Ryan smiled. “If you don’t wish to be noticed, don’t do anything to be noticed. Every business has its ins and outs.”

“That woman,” Linda said, “the blonde in Vegas, wasn’t she a bit young?”

“She was thirty-two, not all that much younger than you.”

“I see,” Linda said. “I suppose you could tell her age from her fake boobs?”

“It’s a gift, what can I tell ya.”

“And it’s your judgment that I’m older?”

“Yes. But I like older women.”

“Oh.”

“I meant that as a compliment.”

“And how does, you’re an older woman become a compliment?”

“Older women laugh when something is funny. So many younger women have this incessant need to giggle after everything they say, funny or not, as if the giggle was some form of punctuation. Then, after the giggle, they use a head flip or a hand to move their hair.”
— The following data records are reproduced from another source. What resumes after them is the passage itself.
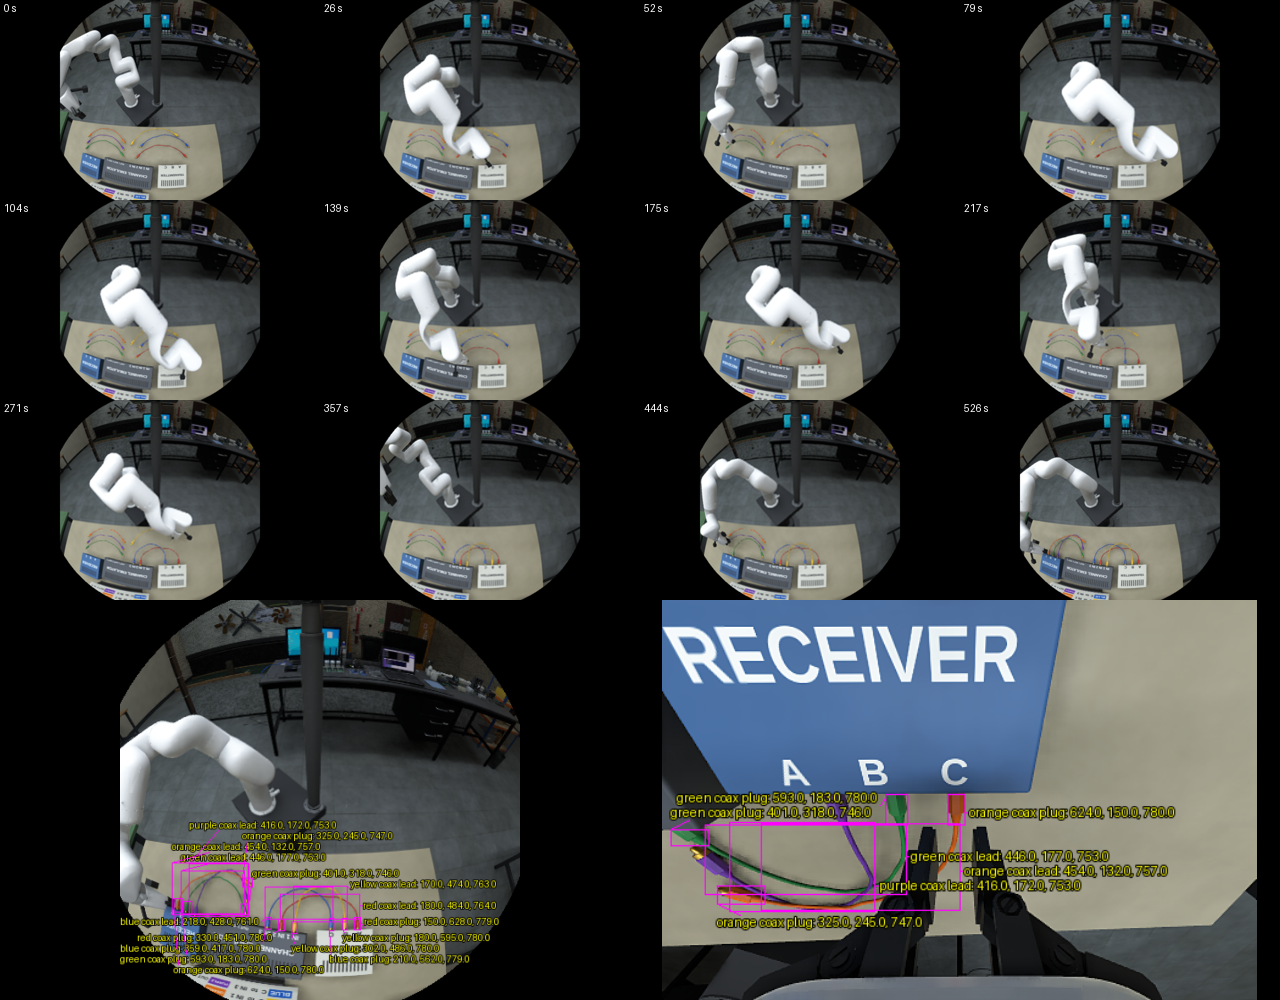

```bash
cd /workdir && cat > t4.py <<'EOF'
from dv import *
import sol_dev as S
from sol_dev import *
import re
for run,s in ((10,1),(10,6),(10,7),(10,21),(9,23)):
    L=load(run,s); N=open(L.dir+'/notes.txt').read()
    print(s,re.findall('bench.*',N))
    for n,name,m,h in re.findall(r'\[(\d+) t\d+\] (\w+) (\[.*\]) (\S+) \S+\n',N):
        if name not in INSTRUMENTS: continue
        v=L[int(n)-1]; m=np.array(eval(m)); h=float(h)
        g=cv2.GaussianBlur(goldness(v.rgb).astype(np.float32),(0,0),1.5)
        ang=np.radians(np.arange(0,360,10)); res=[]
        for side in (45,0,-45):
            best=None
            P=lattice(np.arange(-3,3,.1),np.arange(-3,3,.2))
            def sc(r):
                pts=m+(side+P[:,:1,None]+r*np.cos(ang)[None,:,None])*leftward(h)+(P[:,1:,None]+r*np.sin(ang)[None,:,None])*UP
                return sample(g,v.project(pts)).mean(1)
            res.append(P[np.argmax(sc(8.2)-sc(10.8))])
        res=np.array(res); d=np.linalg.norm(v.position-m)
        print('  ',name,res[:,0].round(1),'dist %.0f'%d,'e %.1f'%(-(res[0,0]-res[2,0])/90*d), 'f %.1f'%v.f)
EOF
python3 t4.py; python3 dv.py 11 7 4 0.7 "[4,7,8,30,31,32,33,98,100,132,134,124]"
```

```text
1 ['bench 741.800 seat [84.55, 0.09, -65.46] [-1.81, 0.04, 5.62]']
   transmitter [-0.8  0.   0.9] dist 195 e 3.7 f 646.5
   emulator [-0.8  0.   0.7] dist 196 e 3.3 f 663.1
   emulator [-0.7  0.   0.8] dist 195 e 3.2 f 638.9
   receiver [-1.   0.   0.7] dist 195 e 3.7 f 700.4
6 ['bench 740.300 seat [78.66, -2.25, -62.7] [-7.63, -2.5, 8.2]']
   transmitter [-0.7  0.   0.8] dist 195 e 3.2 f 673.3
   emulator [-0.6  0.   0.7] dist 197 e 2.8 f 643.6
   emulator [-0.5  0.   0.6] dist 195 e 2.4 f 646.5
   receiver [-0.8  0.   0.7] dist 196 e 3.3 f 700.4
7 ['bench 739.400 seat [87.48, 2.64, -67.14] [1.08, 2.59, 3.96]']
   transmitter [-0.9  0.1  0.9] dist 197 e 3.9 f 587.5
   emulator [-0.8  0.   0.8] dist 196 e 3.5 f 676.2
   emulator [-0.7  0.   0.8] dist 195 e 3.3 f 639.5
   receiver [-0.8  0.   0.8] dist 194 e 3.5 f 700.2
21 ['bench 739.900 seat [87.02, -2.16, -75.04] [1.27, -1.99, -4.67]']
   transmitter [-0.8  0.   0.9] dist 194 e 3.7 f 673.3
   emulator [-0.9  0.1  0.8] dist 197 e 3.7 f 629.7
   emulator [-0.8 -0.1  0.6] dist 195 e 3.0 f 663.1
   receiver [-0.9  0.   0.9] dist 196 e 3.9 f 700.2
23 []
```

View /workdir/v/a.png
The waiter stopped to take their order. Linda chose a steak, Ryan a buffalo burger. He then told the waiter to immediately bring another round of drinks.

“Why do you drink so much?” Linda asked.

“To better stomach my fellow man.”

“And women?”

“And women.”

“And yourself?”

“Particularly myself.”

“So, to go back to where we were before the waiter interrupted, I’m more appealing because I don’t giggle?”